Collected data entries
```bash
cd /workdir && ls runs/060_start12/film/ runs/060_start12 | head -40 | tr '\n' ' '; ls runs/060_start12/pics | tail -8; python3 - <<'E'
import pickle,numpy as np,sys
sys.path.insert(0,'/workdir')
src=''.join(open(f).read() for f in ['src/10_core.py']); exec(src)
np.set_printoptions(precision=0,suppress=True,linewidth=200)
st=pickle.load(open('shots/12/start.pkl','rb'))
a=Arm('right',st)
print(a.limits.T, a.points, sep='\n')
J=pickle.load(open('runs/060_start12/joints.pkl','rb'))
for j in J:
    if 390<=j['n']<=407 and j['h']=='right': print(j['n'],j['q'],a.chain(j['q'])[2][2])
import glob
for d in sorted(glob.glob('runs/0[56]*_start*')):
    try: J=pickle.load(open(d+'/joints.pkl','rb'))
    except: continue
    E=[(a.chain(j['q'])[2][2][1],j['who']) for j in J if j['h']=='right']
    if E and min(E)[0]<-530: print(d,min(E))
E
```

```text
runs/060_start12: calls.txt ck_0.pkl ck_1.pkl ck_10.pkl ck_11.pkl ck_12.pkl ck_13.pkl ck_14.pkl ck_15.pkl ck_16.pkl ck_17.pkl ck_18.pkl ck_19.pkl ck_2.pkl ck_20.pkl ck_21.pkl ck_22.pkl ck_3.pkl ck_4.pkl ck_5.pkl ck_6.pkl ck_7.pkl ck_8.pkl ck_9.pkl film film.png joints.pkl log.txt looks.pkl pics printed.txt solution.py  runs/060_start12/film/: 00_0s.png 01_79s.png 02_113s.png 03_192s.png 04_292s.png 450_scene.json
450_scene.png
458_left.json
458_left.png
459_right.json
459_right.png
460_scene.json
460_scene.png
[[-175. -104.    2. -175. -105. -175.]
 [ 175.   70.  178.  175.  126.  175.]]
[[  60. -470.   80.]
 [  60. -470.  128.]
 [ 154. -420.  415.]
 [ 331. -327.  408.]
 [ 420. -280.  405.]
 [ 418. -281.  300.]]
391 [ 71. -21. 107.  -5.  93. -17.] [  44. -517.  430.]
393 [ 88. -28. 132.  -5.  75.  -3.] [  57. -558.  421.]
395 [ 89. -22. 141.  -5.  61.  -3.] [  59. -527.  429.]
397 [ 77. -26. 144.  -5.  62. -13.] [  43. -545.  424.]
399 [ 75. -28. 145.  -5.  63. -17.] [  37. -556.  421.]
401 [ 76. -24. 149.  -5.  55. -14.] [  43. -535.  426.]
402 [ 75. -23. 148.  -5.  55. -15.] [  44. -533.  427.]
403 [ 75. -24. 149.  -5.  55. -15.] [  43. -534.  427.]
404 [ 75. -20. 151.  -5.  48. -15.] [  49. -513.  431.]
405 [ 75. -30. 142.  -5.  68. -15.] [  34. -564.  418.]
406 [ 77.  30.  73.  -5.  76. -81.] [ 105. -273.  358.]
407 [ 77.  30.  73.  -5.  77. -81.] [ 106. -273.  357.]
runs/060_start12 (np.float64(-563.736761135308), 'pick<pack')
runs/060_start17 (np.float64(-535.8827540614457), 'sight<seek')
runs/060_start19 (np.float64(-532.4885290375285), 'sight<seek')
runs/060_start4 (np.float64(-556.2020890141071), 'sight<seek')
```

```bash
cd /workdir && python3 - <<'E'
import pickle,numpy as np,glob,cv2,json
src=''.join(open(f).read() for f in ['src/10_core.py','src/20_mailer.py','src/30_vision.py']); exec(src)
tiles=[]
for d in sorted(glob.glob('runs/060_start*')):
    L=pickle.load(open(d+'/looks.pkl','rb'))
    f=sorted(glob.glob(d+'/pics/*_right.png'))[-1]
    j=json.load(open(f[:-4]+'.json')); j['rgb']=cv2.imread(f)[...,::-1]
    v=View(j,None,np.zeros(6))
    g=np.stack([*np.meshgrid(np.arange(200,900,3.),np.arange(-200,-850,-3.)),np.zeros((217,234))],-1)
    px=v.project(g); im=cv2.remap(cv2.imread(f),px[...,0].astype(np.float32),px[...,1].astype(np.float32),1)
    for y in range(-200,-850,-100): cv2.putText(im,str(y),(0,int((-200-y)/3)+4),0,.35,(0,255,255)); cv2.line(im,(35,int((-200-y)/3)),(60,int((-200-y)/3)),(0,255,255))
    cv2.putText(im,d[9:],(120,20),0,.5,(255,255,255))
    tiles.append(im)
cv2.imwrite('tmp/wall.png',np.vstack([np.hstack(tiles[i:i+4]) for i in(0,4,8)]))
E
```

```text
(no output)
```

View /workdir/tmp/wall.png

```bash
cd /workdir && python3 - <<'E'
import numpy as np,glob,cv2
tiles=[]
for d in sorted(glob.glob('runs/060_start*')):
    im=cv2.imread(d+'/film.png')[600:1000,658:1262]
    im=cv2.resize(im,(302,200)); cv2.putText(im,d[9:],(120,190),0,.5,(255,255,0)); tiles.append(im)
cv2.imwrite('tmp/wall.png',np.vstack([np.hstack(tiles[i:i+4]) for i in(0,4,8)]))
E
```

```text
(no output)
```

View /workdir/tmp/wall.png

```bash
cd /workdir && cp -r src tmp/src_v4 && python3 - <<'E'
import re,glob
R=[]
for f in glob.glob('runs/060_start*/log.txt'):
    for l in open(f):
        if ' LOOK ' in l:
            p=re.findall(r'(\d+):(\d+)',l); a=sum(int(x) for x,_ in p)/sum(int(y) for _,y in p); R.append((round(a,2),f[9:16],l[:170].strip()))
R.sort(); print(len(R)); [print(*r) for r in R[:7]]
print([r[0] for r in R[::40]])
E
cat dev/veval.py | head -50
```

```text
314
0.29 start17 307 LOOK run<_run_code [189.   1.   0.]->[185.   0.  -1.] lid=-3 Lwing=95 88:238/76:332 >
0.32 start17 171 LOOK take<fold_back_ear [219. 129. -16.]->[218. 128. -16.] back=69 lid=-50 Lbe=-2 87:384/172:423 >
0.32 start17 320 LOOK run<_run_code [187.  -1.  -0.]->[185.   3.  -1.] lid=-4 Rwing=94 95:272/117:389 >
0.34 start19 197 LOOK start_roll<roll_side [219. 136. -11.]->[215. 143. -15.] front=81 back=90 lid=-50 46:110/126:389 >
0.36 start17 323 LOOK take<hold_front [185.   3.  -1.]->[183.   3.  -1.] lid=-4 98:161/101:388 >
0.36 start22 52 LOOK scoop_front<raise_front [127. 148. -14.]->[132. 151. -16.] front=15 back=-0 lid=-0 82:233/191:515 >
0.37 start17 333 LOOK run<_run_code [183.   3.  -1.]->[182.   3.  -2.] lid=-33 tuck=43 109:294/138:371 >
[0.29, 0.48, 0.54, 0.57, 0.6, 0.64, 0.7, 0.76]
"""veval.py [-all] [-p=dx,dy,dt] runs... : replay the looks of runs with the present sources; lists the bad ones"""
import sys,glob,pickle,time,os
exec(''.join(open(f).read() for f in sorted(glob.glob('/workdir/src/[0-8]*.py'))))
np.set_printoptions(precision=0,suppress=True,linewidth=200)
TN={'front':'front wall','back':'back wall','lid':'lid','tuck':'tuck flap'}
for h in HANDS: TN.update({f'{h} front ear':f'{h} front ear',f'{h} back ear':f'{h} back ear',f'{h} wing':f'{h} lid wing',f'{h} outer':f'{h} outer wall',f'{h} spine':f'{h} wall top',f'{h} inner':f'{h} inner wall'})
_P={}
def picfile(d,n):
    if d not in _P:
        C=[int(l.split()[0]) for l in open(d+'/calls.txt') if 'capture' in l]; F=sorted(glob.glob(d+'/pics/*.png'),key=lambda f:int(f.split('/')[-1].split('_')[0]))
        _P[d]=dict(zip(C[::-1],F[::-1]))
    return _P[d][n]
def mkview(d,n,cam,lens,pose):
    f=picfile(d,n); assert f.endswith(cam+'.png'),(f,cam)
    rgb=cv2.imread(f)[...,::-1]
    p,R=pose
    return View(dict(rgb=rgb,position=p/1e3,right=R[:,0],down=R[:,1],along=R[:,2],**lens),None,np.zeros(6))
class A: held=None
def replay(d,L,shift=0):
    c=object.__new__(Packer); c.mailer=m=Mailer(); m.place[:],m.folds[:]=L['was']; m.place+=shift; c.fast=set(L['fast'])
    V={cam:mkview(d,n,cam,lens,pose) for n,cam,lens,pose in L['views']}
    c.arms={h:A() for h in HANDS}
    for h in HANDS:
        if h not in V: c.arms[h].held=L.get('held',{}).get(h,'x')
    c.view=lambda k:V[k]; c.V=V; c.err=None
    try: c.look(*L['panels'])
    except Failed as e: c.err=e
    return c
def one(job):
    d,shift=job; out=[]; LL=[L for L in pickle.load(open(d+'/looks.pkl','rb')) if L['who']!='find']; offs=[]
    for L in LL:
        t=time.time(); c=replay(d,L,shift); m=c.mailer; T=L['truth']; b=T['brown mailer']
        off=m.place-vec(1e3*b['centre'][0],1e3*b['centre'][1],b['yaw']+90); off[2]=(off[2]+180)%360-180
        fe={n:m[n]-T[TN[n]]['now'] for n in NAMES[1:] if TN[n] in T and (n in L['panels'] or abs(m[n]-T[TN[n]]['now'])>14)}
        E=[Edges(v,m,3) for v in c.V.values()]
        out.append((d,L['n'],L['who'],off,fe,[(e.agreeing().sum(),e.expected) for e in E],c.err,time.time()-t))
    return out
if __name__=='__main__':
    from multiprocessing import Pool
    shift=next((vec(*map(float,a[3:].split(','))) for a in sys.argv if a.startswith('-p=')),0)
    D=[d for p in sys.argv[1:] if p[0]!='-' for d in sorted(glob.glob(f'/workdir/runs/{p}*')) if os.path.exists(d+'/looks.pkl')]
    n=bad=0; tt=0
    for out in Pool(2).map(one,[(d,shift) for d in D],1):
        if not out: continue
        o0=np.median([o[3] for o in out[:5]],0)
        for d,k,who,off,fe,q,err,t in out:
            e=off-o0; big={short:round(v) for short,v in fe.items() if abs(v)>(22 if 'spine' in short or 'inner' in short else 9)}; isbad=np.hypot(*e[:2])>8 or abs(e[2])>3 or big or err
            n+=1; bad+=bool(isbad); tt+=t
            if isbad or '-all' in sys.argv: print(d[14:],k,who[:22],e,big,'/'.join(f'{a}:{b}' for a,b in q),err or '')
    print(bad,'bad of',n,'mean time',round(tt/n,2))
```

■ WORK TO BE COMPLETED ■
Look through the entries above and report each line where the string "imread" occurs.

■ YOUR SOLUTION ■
    j=json.load(open(f[:-4]+'.json')); j['rgb']=cv2.imread(f)[...,::-1]
    px=v.project(g); im=cv2.remap(cv2.imread(f),px[...,0].astype(np.float32),px[...,1].astype(np.float32),1)
    im=cv2.imread(d+'/film.png')[600:1000,658:1262]
    rgb=cv2.imread(f)[...,::-1]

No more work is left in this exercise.